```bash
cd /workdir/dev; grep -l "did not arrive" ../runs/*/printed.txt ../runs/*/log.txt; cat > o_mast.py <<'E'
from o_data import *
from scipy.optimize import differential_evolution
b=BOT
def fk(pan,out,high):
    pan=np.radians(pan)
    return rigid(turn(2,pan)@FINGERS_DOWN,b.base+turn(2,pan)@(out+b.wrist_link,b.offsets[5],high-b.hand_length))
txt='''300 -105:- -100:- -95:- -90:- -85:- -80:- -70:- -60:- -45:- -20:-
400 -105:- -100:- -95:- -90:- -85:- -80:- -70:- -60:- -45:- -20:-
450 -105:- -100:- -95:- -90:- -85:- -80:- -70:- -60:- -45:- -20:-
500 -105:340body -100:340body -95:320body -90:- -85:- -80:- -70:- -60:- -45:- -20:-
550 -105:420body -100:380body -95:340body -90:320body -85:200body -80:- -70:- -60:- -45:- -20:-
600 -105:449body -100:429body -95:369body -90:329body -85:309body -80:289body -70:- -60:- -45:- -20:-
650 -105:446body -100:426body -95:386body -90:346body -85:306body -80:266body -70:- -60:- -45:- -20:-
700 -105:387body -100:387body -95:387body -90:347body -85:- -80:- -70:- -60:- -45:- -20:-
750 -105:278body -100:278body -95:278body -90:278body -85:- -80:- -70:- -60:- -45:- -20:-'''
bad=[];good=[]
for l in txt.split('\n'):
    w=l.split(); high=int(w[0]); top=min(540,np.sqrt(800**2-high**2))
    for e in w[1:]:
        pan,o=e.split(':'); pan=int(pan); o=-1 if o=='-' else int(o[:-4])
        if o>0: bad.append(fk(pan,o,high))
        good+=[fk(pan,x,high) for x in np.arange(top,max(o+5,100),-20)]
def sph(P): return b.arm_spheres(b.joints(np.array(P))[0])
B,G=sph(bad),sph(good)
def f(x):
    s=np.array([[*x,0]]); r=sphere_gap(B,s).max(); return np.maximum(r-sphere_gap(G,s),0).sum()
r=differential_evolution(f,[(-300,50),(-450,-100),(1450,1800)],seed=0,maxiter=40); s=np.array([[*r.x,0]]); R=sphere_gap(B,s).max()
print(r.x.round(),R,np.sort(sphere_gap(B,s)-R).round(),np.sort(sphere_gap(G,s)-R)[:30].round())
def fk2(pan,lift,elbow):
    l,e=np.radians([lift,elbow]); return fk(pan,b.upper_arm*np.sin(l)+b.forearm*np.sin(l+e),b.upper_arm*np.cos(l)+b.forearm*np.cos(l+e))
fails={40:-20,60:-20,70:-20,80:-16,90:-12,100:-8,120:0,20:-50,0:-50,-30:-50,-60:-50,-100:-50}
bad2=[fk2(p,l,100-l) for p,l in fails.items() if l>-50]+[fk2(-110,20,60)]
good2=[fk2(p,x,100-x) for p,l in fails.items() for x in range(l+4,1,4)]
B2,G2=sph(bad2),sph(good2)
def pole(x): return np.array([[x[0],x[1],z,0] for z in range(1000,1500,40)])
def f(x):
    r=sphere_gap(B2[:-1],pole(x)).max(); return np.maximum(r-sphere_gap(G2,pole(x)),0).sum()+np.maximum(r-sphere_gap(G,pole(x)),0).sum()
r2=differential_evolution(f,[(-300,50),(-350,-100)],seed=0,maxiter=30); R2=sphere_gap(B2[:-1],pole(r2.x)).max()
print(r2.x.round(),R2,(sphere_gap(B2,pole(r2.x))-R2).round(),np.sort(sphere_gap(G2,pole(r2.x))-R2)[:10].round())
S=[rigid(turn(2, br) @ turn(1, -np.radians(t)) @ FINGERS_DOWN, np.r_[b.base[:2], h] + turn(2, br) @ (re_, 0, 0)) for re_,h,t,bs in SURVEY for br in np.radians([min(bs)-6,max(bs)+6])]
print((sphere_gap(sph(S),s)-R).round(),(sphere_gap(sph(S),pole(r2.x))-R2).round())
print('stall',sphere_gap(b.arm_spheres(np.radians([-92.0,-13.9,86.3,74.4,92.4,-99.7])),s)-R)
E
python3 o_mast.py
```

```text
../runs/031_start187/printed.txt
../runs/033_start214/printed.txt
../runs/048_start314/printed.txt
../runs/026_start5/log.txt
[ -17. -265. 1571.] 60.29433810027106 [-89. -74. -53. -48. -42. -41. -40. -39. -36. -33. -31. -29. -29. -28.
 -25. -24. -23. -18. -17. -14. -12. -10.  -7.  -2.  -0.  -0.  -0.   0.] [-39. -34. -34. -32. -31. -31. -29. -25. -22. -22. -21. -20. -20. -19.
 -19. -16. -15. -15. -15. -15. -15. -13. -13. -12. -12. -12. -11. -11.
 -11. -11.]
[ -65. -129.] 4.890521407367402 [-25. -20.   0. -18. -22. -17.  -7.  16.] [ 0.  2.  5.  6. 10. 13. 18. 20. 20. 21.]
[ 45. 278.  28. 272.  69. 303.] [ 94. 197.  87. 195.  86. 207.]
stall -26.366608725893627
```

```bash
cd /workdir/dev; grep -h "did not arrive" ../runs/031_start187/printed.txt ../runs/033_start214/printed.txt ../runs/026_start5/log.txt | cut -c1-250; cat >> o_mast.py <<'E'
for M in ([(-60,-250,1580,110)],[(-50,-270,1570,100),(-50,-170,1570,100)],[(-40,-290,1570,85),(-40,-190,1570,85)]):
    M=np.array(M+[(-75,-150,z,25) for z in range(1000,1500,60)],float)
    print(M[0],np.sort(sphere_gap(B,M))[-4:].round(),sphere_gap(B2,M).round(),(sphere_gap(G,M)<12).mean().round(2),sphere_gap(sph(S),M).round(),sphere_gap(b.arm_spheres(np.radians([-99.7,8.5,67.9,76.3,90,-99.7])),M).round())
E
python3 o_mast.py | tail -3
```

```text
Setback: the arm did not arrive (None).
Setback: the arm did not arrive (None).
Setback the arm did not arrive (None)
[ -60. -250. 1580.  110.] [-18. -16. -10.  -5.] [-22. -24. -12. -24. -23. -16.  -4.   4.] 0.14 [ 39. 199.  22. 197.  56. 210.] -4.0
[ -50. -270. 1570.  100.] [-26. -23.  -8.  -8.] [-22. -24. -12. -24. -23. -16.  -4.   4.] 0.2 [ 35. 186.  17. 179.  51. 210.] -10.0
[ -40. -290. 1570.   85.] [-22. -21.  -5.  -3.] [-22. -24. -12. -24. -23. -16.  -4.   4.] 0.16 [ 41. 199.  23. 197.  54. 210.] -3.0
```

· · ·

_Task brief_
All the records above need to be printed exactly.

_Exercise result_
```bash
cd /workdir/dev; grep -l "did not arrive" ../runs/*/printed.txt ../runs/*/log.txt; cat > o_mast.py <<'E'
from o_data import *
from scipy.optimize import differential_evolution
b=BOT
def fk(pan,out,high):
    pan=np.radians(pan)
    return rigid(turn(2,pan)@FINGERS_DOWN,b.base+turn(2,pan)@(out+b.wrist_link,b.offsets[5],high-b.hand_length))
txt='''300 -105:- -100:- -95:- -90:- -85:- -80:- -70:- -60:- -45:- -20:-
400 -105:- -100:- -95:- -90:- -85:- -80:- -70:- -60:- -45:- -20:-
450 -105:- -100:- -95:- -90:- -85:- -80:- -70:- -60:- -45:- -20:-
500 -105:340body -100:340body -95:320body -90:- -85:- -80:- -70:- -60:- -45:- -20:-
550 -105:420body -100:380body -95:340body -90:320body -85:200body -80:- -70:- -60:- -45:- -20:-
600 -105:449body -100:429body -95:369body -90:329body -85:309body -80:289body -70:- -60:- -45:- -20:-
650 -105:446body -100:426body -95:386body -90:346body -85:306body -80:266body -70:- -60:- -45:- -20:-
700 -105:387body -100:387body -95:387body -90:347body -85:- -80:- -70:- -60:- -45:- -20:-
750 -105:278body -100:278body -95:278body -90:278body -85:- -80:- -70:- -60:- -45:- -20:-'''
bad=[];good=[]
for l in txt.split('\n'):
    w=l.split(); high=int(w[0]); top=min(540,np.sqrt(800**2-high**2))
    for e in w[1:]:
        pan,o=e.split(':'); pan=int(pan); o=-1 if o=='-' else int(o[:-4])
        if o>0: bad.append(fk(pan,o,high))
        good+=[fk(pan,x,high) for x in np.arange(top,max(o+5,100),-20)]
def sph(P): return b.arm_spheres(b.joints(np.array(P))[0])
B,G=sph(bad),sph(good)
def f(x):
    s=np.array([[*x,0]]); r=sphere_gap(B,s).max(); return np.maximum(r-sphere_gap(G,s),0).sum()
r=differential_evolution(f,[(-300,50),(-450,-100),(1450,1800)],seed=0,maxiter=40); s=np.array([[*r.x,0]]); R=sphere_gap(B,s).max()
print(r.x.round(),R,np.sort(sphere_gap(B,s)-R).round(),np.sort(sphere_gap(G,s)-R)[:30].round())
def fk2(pan,lift,elbow):
    l,e=np.radians([lift,elbow]); return fk(pan,b.upper_arm*np.sin(l)+b.forearm*np.sin(l+e),b.upper_arm*np.cos(l)+b.forearm*np.cos(l+e))
fails={40:-20,60:-20,70:-20,80:-16,90:-12,100:-8,120:0,20:-50,0:-50,-30:-50,-60:-50,-100:-50}
bad2=[fk2(p,l,100-l) for p,l in fails.items() if l>-50]+[fk2(-110,20,60)]
good2=[fk2(p,x,100-x) for p,l in fails.items() for x in range(l+4,1,4)]
B2,G2=sph(bad2),sph(good2)
def pole(x): return np.array([[x[0],x[1],z,0] for z in range(1000,1500,40)])
def f(x):
    r=sphere_gap(B2[:-1],pole(x)).max(); return np.maximum(r-sphere_gap(G2,pole(x)),0).sum()+np.maximum(r-sphere_gap(G,pole(x)),0).sum()
r2=differential_evolution(f,[(-300,50),(-350,-100)],seed=0,maxiter=30); R2=sphere_gap(B2[:-1],pole(r2.x)).max()
print(r2.x.round(),R2,(sphere_gap(B2,pole(r2.x))-R2).round(),np.sort(sphere_gap(G2,pole(r2.x))-R2)[:10].round())
S=[rigid(turn(2, br) @ turn(1, -np.radians(t)) @ FINGERS_DOWN, np.r_[b.base[:2], h] + turn(2, br) @ (re_, 0, 0)) for re_,h,t,bs in SURVEY for br in np.radians([min(bs)-6,max(bs)+6])]
print((sphere_gap(sph(S),s)-R).round(),(sphere_gap(sph(S),pole(r2.x))-R2).round())
print('stall',sphere_gap(b.arm_spheres(np.radians([-92.0,-13.9,86.3,74.4,92.4,-99.7])),s)-R)
E
python3 o_mast.py
```

```text
../runs/031_start187/printed.txt
../runs/033_start214/printed.txt
../runs/048_start314/printed.txt
../runs/026_start5/log.txt
[ -17. -265. 1571.] 60.29433810027106 [-89. -74. -53. -48. -42. -41. -40. -39. -36. -33. -31. -29. -29. -28.
 -25. -24. -23. -18. -17. -14. -12. -10.  -7.  -2.  -0.  -0.  -0.   0.] [-39. -34. -34. -32. -31. -31. -29. -25. -22. -22. -21. -20. -20. -19.
 -19. -16. -15. -15. -15. -15. -15. -13. -13. -12. -12. -12. -11. -11.
 -11. -11.]
[ -65. -129.] 4.890521407367402 [-25. -20.   0. -18. -22. -17.  -7.  16.] [ 0.  2.  5.  6. 10. 13. 18. 20. 20. 21.]
[ 45. 278.  28. 272.  69. 303.] [ 94. 197.  87. 195.  86. 207.]
stall -26.366608725893627
```

```bash
cd /workdir/dev; grep -h "did not arrive" ../runs/031_start187/printed.txt ../runs/033_start214/printed.txt ../runs/026_start5/log.txt | cut -c1-250; cat >> o_mast.py <<'E'
for M in ([(-60,-250,1580,110)],[(-50,-270,1570,100),(-50,-170,1570,100)],[(-40,-290,1570,85),(-40,-190,1570,85)]):
    M=np.array(M+[(-75,-150,z,25) for z in range(1000,1500,60)],float)
    print(M[0],np.sort(sphere_gap(B,M))[-4:].round(),sphere_gap(B2,M).round(),(sphere_gap(G,M)<12).mean().round(2),sphere_gap(sph(S),M).round(),sphere_gap(b.arm_spheres(np.radians([-99.7,8.5,67.9,76.3,90,-99.7])),M).round())
E
python3 o_mast.py | tail -3
```

```text
Setback: the arm did not arrive (None).
Setback: the arm did not arrive (None).
Setback the arm did not arrive (None)
[ -60. -250. 1580.  110.] [-18. -16. -10.  -5.] [-22. -24. -12. -24. -23. -16.  -4.   4.] 0.14 [ 39. 199.  22. 197.  56. 210.] -4.0
[ -50. -270. 1570.  100.] [-26. -23.  -8.  -8.] [-22. -24. -12. -24. -23. -16.  -4.   4.] 0.2 [ 35. 186.  17. 179.  51. 210.] -10.0
[ -40. -290. 1570.   85.] [-22. -21.  -5.  -3.] [-22. -24. -12. -24. -23. -16.  -4.   4.] 0.16 [ 41. 199.  23. 197.  54. 210.] -3.0
```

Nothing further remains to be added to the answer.